Both major nitrogen sources, fertilizer and fossil fuels, are projected to grow rapidly. About half the commercial nitrogen fertilizer used in the history of agriculture on Earth has been applied since 1985. And automobiles, a major source of airborne nitrogen, increased tenfold as world population doubled since the 1950s.

Changes in agriculture make it even harder to plug the leaks in nature's nitrogen cycle.

Animals used to be raised on the same farm where their feed was grown; their manure went back onto the fields to nourish the coming crop.

But today, nitrogen applied to grow corn in Iowa is fed to chickens in Maryland or pigs in China. Farmers end up with mountains of manure too far away to be recycled efficiently back into growing Midwestern corn.

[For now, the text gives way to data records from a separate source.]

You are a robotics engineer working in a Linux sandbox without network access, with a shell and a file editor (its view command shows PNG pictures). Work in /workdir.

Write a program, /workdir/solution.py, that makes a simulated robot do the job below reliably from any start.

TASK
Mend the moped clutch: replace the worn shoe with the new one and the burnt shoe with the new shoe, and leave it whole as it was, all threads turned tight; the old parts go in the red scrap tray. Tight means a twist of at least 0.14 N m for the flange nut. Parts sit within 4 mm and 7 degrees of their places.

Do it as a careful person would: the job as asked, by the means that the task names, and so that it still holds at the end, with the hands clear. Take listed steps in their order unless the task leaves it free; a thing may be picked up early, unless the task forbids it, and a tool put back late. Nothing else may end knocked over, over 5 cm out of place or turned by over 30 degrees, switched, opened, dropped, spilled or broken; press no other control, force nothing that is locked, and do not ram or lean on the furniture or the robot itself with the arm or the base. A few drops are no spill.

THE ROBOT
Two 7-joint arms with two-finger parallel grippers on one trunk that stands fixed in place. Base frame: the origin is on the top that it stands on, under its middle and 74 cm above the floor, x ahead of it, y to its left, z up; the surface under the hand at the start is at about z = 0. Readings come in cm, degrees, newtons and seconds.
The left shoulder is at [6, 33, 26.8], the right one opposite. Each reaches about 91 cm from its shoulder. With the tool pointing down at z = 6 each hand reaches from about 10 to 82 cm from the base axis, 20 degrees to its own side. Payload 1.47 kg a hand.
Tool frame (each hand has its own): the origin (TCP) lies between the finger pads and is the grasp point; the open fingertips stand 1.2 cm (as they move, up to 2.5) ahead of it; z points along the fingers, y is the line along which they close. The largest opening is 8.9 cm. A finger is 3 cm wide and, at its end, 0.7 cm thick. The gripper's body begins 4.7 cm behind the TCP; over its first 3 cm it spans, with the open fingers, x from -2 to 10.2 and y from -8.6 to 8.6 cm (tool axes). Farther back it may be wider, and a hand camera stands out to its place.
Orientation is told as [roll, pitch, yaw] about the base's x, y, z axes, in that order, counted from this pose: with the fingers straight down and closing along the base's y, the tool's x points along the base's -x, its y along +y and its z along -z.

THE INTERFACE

The southern United States, for example, grows nearly a third of the nation's livestock, but it produces just 6 percent of the grain fed to these animals, importing the rest. Nitrogen in runoff from their manure is linked to toxic algae blooms and oxygen losses in North Carolina's Pamlico Sound and elsewhere.

Such large-scale, concentrated production now dominates not only in meat and poultry growing, but also in farm-raised fish and shellfish -- increasingly a suspected cause of nitrogen pollution in coastal waters.

Nitrogen is not the only nutrient to cause water-quality problems. Humans have nearly tripled the amount of phosphorus fertilizers that run into rivers and the oceans in the past century.

Phosphorus, however, is usually more a problem in fresh water, more easily contained in farm fields and removed from sewage, and not produced by burning fossil fuels. So nitrogen is a more pernicious and widespread threat to coastal waters.

Experts continue to puzzle over a key mystery: Only about a fifth of all nitrogen leaking from human activities appears to end up in waterways. The rest is unaccounted for.

Scientists once assumed a lot of it was consumed by increased growth in forests. But studies at the Harvard Forest, a research station in western Massachusetts, failed to confirm that.

A significant amount of the missing nitrogen is likely being recycled harmlessly back into the atmosphere. Bacteria perform this beneficial deed wherever nitrogen-laden runoff flows through the sediments of wetlands. So the worldwide destruction of wetlands has been a major factor in the worsening impact of nitrogen.

And finally, large quantities of nitrogen seem to be accumulating in soils, posing a critical question: Is this nitrogen safely and permanently stored, or are soils becoming so saturated that millions of tons of nitrogen soon will begin leaking out to further taint our waters?